Il y avait la pluie et le tonnerre. Le duvet humide. L'odeur un peu moisie de la tente. Les rires, les cris, la musique dehors. La fatigue, les yeux qui piquent. Mes pieds tout froids et les éclairs. Je ne parvenais pas à trouver le sommeil. Comme si j'attendais quelque chose. Ou quelqu'un. Cette nuit de 14 juillet me rappelait celle de mes huit ou neuf ans. Un été, des vacances avec mes parents et ma meilleure amie. Un orage terrifiant, comme celui-là. La même peur : une peur de petite fille.
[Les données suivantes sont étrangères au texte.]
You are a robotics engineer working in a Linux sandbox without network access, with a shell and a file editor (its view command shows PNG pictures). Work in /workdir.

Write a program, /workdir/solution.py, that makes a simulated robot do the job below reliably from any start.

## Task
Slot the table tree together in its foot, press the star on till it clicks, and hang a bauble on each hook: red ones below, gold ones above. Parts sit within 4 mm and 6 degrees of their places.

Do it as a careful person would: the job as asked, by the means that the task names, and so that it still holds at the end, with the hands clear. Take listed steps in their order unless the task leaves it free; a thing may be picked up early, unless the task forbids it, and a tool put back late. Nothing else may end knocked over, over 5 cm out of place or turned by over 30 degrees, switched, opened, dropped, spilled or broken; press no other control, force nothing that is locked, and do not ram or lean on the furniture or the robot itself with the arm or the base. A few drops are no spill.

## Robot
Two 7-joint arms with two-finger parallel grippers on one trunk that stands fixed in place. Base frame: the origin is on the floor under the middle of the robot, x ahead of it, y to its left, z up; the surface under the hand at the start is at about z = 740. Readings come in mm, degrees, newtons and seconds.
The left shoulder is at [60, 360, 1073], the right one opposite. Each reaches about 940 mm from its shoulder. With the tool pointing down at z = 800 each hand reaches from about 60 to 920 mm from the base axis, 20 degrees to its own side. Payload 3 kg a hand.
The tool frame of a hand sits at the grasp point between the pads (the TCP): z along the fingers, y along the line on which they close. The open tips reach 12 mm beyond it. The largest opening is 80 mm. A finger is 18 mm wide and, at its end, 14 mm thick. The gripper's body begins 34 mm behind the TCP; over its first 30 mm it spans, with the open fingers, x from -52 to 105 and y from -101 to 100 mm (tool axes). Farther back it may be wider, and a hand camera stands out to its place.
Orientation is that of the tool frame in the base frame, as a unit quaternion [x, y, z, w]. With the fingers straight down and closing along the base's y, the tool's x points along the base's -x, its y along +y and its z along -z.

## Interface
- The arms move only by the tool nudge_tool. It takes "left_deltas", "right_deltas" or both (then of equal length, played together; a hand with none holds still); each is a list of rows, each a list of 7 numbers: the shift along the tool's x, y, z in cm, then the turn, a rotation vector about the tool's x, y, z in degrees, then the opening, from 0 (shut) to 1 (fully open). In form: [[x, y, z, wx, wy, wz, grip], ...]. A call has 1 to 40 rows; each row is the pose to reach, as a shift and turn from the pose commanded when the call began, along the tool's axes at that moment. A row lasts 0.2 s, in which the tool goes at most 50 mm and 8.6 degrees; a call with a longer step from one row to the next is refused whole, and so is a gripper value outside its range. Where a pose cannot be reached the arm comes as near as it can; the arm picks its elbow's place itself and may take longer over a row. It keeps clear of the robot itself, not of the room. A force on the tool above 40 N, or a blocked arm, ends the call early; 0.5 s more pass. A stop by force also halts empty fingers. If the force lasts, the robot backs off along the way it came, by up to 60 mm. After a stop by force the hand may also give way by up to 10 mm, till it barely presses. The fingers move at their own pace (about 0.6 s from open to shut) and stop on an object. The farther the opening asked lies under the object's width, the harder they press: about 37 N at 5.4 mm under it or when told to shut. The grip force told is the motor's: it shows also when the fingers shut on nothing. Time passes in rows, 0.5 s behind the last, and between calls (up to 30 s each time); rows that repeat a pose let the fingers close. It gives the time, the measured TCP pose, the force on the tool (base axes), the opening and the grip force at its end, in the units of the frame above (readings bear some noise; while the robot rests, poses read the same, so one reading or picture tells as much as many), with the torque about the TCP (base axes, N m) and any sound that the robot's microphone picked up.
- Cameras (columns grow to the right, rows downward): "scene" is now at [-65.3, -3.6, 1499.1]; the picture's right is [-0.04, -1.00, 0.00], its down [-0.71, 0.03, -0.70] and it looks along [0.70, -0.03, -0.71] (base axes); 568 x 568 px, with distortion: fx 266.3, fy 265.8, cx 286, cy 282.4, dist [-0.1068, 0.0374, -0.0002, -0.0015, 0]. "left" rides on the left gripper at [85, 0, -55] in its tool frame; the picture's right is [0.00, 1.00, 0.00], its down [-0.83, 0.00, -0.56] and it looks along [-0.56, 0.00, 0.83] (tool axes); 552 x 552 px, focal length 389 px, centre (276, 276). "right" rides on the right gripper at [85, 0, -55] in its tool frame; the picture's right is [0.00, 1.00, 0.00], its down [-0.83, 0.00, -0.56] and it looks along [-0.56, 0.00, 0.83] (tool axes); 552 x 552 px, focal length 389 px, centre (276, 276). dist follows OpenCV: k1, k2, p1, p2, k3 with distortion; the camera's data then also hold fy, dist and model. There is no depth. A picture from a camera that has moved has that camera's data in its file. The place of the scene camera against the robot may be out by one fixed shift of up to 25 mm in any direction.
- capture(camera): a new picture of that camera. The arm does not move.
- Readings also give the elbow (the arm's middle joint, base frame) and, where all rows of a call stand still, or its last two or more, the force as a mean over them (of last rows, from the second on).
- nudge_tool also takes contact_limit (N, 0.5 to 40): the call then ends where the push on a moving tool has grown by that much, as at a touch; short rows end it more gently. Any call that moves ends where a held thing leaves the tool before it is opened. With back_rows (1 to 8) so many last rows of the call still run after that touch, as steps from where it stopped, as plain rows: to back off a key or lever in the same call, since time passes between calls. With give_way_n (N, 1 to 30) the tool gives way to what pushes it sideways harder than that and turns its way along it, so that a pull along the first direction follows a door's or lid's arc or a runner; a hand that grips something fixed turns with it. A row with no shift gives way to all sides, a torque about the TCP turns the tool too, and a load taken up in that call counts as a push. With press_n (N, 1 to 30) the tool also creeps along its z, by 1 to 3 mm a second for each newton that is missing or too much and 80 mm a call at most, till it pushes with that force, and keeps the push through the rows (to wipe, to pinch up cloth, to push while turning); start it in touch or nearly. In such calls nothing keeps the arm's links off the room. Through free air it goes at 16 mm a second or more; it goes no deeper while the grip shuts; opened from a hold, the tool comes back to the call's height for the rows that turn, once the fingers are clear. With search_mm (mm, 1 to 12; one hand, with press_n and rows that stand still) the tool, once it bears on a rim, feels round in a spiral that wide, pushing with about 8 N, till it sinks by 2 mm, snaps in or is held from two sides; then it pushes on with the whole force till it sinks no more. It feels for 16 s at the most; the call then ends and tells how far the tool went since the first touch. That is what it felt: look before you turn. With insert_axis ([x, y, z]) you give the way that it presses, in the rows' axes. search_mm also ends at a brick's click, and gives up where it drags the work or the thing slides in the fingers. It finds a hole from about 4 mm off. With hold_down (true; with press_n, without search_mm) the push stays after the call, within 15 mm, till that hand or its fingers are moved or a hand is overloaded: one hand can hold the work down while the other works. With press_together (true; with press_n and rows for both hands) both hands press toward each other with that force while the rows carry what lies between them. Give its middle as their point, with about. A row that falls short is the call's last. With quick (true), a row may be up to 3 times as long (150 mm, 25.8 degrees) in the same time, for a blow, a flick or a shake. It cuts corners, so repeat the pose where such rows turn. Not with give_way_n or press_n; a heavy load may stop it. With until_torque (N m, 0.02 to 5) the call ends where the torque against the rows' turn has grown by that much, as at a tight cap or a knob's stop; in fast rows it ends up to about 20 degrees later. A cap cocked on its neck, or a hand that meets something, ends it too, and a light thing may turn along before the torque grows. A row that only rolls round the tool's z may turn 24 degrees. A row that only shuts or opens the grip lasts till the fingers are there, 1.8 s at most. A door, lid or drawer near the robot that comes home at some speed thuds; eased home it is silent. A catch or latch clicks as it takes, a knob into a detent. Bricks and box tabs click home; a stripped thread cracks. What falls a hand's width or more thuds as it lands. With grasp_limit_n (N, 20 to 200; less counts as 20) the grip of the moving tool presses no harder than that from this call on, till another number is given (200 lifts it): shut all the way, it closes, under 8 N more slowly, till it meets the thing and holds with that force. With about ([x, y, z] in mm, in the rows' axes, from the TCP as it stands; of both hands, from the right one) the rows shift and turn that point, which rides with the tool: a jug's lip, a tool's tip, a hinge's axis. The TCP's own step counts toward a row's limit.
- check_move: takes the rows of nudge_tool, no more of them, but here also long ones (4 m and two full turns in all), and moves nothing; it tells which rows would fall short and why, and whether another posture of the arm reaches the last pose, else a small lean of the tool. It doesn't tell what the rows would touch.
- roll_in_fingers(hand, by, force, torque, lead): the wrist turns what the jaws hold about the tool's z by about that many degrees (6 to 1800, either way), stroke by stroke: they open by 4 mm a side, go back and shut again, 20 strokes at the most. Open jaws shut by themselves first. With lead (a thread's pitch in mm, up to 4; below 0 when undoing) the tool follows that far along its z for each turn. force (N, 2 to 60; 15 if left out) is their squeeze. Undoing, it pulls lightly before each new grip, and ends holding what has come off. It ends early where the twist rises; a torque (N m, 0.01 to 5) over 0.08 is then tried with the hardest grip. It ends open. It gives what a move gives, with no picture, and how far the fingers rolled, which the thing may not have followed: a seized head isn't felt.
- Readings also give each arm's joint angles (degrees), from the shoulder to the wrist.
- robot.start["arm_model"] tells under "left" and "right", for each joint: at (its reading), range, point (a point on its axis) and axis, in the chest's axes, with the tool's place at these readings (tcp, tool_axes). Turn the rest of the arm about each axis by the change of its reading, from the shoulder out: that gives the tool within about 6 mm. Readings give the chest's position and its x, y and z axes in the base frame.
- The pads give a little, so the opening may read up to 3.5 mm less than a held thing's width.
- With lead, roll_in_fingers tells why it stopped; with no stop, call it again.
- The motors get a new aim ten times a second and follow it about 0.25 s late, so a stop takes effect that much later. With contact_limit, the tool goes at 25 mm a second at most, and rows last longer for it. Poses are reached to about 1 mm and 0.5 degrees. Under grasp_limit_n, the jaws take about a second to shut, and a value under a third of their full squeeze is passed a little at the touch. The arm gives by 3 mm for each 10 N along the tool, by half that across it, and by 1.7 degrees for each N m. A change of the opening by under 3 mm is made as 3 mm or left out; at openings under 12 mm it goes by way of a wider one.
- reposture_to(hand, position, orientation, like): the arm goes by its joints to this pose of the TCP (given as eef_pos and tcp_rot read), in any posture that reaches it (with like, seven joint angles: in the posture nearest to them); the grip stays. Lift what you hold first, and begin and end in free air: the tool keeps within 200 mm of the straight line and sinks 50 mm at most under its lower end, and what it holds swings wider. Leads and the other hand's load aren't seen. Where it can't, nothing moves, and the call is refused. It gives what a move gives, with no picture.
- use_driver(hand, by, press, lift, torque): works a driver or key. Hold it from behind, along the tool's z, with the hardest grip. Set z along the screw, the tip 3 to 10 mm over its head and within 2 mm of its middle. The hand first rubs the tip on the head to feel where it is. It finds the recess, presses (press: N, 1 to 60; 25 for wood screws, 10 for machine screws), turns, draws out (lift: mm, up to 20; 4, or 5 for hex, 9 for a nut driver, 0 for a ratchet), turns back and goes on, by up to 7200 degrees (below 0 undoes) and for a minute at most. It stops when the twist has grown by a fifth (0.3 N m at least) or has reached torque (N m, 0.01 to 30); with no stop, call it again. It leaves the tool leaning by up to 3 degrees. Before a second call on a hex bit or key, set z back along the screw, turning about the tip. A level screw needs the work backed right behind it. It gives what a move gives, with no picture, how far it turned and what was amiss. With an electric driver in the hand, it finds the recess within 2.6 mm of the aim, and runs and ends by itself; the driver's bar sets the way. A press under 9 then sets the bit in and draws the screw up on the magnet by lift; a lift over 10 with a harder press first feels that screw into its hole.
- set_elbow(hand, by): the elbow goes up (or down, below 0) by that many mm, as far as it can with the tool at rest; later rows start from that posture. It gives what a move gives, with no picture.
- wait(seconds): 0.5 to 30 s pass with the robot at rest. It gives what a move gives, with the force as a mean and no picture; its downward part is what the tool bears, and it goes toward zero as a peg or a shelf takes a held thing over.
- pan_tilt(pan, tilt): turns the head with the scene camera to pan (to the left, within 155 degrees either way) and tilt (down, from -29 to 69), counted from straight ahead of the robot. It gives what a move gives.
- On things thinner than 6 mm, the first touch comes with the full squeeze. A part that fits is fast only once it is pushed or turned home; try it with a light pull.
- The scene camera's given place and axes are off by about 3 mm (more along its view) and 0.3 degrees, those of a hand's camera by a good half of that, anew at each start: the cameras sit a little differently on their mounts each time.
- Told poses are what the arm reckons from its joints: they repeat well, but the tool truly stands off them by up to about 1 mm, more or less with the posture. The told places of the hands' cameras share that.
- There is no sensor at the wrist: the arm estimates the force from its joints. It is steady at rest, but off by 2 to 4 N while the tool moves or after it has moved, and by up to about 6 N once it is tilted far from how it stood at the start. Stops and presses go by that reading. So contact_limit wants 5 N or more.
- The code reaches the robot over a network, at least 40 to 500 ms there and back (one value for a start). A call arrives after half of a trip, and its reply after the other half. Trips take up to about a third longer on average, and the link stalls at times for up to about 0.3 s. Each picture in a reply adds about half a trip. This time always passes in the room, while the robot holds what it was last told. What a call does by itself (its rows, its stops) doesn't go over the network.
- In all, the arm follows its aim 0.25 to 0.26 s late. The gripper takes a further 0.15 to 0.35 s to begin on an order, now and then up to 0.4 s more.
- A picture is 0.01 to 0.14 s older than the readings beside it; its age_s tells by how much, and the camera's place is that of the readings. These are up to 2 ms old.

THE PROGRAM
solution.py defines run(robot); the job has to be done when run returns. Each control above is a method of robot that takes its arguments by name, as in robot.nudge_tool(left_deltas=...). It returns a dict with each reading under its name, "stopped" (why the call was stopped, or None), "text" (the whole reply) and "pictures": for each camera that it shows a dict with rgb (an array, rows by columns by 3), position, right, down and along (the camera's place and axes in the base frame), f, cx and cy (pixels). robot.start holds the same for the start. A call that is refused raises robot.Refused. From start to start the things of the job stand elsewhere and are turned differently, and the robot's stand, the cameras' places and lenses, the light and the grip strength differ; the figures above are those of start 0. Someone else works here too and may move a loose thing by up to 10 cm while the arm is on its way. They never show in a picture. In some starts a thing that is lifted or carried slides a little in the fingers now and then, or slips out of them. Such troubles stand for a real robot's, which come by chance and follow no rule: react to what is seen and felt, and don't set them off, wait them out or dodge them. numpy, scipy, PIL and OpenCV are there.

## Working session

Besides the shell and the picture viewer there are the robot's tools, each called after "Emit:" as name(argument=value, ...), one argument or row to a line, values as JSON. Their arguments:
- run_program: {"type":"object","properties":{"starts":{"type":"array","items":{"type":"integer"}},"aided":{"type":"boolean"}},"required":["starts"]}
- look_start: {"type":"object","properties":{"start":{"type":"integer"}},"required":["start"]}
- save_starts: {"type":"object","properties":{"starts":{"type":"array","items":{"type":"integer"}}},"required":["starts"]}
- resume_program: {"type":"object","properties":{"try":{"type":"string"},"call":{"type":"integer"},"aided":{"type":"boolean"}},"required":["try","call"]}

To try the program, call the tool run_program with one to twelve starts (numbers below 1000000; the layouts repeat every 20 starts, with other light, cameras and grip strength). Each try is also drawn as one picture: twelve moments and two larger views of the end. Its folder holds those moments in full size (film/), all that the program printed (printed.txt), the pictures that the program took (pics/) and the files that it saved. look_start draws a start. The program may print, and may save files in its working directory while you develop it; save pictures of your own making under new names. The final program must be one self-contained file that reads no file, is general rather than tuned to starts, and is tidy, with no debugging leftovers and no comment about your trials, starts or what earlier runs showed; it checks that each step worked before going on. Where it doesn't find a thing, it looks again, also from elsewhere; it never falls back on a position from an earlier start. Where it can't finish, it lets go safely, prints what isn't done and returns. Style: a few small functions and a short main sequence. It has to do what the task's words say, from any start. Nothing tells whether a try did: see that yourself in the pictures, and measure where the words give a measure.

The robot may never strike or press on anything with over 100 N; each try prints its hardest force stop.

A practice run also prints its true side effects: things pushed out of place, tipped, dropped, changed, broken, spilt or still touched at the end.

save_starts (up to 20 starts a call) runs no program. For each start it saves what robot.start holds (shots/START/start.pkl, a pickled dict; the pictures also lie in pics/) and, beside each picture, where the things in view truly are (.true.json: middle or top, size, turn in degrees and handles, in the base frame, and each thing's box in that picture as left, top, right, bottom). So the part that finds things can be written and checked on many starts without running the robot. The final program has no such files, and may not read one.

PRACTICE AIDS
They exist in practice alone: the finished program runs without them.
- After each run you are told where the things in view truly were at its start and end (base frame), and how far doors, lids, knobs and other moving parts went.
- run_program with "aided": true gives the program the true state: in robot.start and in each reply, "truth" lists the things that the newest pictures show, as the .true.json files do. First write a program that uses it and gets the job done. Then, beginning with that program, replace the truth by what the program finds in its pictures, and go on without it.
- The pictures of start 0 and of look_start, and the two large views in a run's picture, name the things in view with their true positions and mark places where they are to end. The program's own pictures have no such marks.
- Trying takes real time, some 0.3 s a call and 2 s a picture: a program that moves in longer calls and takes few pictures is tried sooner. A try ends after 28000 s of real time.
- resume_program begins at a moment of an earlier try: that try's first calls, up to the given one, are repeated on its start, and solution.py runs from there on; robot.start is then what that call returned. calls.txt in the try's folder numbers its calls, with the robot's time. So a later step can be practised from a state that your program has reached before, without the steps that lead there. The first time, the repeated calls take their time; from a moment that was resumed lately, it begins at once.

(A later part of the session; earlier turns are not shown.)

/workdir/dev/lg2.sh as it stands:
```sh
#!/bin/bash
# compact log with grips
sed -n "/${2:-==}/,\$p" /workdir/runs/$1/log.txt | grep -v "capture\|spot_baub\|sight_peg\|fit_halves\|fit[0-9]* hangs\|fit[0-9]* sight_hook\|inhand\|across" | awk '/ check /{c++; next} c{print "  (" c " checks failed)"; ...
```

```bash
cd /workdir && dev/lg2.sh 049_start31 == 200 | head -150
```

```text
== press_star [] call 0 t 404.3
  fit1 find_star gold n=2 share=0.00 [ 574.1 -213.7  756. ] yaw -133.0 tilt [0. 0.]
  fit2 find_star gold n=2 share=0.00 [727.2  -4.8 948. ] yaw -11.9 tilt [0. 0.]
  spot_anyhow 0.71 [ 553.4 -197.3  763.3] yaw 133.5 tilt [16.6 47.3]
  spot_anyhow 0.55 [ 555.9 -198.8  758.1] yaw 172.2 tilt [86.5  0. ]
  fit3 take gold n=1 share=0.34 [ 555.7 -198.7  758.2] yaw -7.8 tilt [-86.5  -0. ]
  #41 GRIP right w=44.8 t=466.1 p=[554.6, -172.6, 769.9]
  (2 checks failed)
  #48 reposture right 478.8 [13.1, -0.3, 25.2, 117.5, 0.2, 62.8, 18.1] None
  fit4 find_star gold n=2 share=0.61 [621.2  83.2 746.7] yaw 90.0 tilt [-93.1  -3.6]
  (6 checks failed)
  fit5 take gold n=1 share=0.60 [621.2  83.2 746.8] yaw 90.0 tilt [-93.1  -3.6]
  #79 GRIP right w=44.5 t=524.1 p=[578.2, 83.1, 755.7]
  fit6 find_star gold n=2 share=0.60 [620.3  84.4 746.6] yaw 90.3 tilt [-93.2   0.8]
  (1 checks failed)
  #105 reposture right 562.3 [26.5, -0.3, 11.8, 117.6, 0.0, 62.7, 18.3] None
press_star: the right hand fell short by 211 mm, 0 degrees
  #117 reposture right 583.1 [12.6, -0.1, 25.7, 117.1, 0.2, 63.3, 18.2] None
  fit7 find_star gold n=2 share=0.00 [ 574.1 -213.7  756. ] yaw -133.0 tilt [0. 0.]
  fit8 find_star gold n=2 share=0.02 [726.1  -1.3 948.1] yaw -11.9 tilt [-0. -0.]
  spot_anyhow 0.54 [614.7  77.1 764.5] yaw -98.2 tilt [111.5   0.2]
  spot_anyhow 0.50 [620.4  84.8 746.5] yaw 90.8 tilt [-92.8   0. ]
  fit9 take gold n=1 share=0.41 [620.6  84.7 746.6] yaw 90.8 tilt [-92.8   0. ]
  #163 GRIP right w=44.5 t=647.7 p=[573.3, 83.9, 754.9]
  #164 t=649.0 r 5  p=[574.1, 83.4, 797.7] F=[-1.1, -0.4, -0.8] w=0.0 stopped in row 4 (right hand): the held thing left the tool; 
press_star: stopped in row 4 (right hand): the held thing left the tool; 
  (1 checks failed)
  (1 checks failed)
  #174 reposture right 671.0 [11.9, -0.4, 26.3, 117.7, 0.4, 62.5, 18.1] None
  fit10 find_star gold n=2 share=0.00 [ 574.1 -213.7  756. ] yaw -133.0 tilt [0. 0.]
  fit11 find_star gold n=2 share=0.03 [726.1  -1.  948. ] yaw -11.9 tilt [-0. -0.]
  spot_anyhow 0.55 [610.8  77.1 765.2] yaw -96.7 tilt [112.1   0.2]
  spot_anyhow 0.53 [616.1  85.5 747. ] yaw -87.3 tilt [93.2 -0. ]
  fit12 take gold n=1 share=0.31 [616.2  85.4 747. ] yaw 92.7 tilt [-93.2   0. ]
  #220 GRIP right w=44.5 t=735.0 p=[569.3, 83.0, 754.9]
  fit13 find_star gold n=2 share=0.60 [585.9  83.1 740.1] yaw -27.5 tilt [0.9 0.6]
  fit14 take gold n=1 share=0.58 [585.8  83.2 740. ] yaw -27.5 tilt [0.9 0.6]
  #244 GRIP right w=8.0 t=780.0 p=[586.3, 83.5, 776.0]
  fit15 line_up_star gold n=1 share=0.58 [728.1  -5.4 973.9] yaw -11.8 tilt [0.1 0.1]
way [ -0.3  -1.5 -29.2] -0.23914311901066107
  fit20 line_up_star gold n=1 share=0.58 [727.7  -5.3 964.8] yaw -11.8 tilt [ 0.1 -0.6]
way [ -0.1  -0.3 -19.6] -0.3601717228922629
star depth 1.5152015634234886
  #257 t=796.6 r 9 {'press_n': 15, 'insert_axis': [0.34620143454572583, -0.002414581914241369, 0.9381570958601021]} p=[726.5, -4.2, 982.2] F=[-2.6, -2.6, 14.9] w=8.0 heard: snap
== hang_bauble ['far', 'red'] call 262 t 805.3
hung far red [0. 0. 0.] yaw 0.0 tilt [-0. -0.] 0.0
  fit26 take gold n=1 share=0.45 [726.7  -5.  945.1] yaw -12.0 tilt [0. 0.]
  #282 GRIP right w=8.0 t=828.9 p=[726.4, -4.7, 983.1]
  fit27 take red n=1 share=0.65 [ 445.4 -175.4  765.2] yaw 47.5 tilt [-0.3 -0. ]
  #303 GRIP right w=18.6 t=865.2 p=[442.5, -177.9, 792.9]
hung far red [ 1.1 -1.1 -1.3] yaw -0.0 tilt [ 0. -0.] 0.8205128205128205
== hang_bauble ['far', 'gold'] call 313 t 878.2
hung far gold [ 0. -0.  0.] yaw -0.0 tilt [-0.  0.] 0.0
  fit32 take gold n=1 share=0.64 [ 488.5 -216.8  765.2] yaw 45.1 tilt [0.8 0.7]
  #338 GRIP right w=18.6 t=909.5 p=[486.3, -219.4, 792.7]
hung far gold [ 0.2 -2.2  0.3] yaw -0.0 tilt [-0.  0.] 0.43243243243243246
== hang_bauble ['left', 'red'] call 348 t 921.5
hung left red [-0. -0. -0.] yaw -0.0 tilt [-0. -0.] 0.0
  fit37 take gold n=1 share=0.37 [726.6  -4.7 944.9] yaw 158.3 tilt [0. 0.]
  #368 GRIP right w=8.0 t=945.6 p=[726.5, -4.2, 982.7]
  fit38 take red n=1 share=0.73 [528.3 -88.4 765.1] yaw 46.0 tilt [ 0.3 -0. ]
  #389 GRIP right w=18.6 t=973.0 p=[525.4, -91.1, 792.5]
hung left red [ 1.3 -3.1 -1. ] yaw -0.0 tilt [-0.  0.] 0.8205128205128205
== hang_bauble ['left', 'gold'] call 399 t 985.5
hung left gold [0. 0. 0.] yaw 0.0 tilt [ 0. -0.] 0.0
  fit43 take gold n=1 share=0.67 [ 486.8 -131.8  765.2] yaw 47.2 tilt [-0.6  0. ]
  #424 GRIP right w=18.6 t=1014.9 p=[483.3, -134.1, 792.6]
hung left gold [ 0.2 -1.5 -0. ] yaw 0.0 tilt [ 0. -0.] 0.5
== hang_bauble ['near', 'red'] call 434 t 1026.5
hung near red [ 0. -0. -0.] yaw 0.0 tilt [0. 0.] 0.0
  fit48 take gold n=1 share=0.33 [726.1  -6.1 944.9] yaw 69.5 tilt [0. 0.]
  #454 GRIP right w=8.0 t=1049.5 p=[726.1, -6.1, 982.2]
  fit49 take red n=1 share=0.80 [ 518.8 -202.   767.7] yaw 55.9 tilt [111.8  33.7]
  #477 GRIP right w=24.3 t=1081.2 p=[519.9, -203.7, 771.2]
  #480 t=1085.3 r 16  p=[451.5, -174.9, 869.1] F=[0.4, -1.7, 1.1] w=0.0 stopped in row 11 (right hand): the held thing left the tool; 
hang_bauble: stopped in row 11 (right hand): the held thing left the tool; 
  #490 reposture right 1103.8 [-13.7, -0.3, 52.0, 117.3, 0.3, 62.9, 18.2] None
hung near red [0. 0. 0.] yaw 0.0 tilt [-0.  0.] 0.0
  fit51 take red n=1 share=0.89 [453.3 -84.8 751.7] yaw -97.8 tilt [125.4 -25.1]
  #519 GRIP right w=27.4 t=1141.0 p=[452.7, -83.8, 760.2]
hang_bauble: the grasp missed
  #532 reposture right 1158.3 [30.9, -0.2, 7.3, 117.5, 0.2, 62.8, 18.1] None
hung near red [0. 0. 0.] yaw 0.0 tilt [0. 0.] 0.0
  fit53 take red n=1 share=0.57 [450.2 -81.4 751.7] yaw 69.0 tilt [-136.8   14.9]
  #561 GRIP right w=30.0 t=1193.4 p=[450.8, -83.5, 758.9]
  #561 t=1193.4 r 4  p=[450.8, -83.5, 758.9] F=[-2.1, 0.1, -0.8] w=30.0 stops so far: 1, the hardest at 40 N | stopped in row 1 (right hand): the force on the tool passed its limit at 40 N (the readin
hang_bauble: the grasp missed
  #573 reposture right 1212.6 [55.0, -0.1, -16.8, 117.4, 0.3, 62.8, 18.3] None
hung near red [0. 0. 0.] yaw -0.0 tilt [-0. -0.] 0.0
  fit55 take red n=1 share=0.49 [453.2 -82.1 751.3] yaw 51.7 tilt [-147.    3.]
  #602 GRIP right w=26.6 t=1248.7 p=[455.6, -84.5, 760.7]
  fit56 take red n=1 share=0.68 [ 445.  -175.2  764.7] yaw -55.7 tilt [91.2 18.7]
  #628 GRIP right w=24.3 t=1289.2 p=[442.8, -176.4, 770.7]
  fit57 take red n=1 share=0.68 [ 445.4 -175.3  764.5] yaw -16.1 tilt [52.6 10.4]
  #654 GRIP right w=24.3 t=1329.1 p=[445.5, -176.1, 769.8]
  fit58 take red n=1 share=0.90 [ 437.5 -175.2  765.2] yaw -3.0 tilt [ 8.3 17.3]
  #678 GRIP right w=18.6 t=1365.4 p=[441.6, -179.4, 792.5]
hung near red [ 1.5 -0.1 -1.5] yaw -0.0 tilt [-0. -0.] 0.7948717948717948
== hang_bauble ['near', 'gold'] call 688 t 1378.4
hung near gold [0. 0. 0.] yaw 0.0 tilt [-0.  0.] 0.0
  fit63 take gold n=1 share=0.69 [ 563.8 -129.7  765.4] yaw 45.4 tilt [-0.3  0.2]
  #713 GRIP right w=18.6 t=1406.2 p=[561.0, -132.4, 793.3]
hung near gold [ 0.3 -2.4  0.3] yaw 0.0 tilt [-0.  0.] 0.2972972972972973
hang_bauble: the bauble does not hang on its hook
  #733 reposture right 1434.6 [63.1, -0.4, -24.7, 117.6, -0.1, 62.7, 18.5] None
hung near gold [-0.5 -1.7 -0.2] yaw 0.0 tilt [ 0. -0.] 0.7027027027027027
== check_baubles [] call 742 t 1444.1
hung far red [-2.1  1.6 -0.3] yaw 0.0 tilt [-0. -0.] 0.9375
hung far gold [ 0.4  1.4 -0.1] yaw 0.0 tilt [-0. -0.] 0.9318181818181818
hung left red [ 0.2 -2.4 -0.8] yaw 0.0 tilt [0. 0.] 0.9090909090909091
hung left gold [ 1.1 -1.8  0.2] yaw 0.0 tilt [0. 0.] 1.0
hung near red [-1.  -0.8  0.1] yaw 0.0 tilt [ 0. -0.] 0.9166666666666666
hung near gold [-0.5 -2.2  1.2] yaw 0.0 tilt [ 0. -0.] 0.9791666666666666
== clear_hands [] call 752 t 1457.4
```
J'étais seule dans ces deux duvets convertis en un seul. A deux doigts de glisser du matelas pneumatique, seule à maudire cette fichue idée de camping. Je ne parvenais pas à trouver le sommeil. Une heure a dû s'écouler, dans la torpeur, dans la nervosité et l'épuisement. De ces instants où le temps nous échappe un peu, où on bascule vers un nulle part, où on n'a plus qu'une vague conscience de qui on est et d'où on se trouve, comme dans du coton.
Et puis, dans le bruissement de l'herbe, j'ai entendu le gémissement de la fermeture éclair, distingué la lueur d'une lampe de poche. Entrevu une silhouette familière. Il est entré dans la tente, a retiré ses chaussures. Il s'est couché à côté de moi, dans ces deux duvets convertis en un seul. Il m'a prise dans ses bras. M'a dit de ne pas m'en faire, et de dormir. Et moi, j'ai béni la vie de m'avoir offert cet orage et cette sensation étrange : celle de ne manquer de rien. J'ai vraiment vécu ça. Un orage terrible, ses bras autour de mon visage, ses lèvres sur mon front, et l'impression que rien ne pourrait m'arriver, que rien ne pourrait nous arriver.
Si la vie est difficile, si l'amour est compliqué, si un jour tout peut être bleu et le lendemain gris, il y a quelque chose dont je suis absolument certaine, malgré le doute et les épreuves... C'est qu'il y a des instants qui valent la peine qu'on s'en souvienne.